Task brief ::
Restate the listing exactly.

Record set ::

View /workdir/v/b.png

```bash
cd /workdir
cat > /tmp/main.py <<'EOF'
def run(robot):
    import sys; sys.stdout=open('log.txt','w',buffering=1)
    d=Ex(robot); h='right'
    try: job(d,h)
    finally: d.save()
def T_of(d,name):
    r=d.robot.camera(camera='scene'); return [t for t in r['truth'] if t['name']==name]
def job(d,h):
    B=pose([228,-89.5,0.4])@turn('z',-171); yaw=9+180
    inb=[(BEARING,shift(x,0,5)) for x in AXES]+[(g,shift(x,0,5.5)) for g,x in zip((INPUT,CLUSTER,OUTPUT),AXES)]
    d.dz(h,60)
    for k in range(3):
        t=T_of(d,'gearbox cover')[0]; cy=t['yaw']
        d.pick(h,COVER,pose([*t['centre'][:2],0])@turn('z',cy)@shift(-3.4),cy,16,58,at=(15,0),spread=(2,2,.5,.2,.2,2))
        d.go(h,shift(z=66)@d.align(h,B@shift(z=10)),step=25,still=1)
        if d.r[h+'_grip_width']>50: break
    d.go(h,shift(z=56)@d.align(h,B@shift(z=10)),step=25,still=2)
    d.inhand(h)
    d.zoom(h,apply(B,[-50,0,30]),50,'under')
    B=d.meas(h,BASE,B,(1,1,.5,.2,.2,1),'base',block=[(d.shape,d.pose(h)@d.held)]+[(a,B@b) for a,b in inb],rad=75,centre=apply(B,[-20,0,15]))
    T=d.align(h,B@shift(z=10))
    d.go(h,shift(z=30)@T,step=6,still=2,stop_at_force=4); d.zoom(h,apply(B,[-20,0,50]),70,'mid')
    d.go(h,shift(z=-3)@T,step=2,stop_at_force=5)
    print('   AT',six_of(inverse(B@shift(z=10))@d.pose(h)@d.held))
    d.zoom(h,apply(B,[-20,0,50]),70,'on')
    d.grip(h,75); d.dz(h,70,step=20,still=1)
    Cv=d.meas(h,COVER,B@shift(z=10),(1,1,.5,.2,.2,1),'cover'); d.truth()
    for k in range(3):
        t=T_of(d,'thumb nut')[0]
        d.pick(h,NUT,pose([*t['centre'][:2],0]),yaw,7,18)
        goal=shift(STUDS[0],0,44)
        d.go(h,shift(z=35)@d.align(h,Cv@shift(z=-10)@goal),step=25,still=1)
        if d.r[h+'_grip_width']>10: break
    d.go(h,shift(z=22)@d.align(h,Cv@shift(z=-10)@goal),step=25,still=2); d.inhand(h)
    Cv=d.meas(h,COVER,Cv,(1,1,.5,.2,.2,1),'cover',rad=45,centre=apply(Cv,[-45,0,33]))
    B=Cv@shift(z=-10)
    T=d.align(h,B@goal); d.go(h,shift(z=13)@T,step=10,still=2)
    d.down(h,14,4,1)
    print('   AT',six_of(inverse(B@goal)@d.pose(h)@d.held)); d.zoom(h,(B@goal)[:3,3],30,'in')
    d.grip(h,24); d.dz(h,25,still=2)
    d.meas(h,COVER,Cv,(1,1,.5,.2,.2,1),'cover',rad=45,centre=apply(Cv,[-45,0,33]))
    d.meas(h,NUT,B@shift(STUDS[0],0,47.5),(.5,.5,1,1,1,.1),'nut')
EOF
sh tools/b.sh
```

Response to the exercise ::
View /workdir/v/b.png

```bash
cd /workdir
cat > /tmp/main.py <<'EOF'
def run(robot):
    import sys; sys.stdout=open('log.txt','w',buffering=1)
    d=Ex(robot); h='right'
    try: job(d,h)
    finally: d.save()
def T_of(d,name):
    r=d.robot.camera(camera='scene'); return [t for t in r['truth'] if t['name']==name]
def job(d,h):
    B=pose([228,-89.5,0.4])@turn('z',-171); yaw=9+180
    inb=[(BEARING,shift(x,0,5)) for x in AXES]+[(g,shift(x,0,5.5)) for g,x in zip((INPUT,CLUSTER,OUTPUT),AXES)]
    d.dz(h,60)
    for k in range(3):
        t=T_of(d,'gearbox cover')[0]; cy=t['yaw']
        d.pick(h,COVER,pose([*t['centre'][:2],0])@turn('z',cy)@shift(-3.4),cy,16,58,at=(15,0),spread=(2,2,.5,.2,.2,2))
        d.go(h,shift(z=66)@d.align(h,B@shift(z=10)),step=25,still=1)
        if d.r[h+'_grip_width']>50: break
    d.go(h,shift(z=56)@d.align(h,B@shift(z=10)),step=25,still=2)
    d.inhand(h)
    d.zoom(h,apply(B,[-50,0,30]),50,'under')
    B=d.meas(h,BASE,B,(1,1,.5,.2,.2,1),'base',block=[(d.shape,d.pose(h)@d.held)]+[(a,B@b) for a,b in inb],rad=75,centre=apply(B,[-20,0,15]))
    T=d.align(h,B@shift(z=10))
    d.go(h,shift(z=30)@T,step=6,still=2,stop_at_force=4); d.zoom(h,apply(B,[-20,0,50]),70,'mid')
    d.go(h,shift(z=-3)@T,step=2,stop_at_force=5)
    print('   AT',six_of(inverse(B@shift(z=10))@d.pose(h)@d.held))
    d.zoom(h,apply(B,[-20,0,50]),70,'on')
    d.grip(h,75); d.dz(h,70,step=20,still=1)
    Cv=d.meas(h,COVER,B@shift(z=10),(1,1,.5,.2,.2,1),'cover'); d.truth()
    for k in range(3):
        t=T_of(d,'thumb nut')[0]
        d.pick(h,NUT,pose([*t['centre'][:2],0]),yaw,7,18)
        goal=shift(STUDS[0],0,44)
        d.go(h,shift(z=35)@d.align(h,Cv@shift(z=-10)@goal),step=25,still=1)
        if d.r[h+'_grip_width']>10: break
    d.go(h,shift(z=22)@d.align(h,Cv@shift(z=-10)@goal),step=25,still=2); d.inhand(h)
    Cv=d.meas(h,COVER,Cv,(1,1,.5,.2,.2,1),'cover',rad=45,centre=apply(Cv,[-45,0,33]))
    B=Cv@shift(z=-10)
    T=d.align(h,B@goal); d.go(h,shift(z=13)@T,step=10,still=2)
    d.down(h,14,4,1)
    print('   AT',six_of(inverse(B@goal)@d.pose(h)@d.held)); d.zoom(h,(B@goal)[:3,3],30,'in')
    d.grip(h,24); d.dz(h,25,still=2)
    d.meas(h,COVER,Cv,(1,1,.5,.2,.2,1),'cover',rad=45,centre=apply(Cv,[-45,0,33]))
    d.meas(h,NUT,B@shift(STUDS[0],0,47.5),(.5,.5,1,1,1,.1),'nut')
EOF
sh tools/b.sh
```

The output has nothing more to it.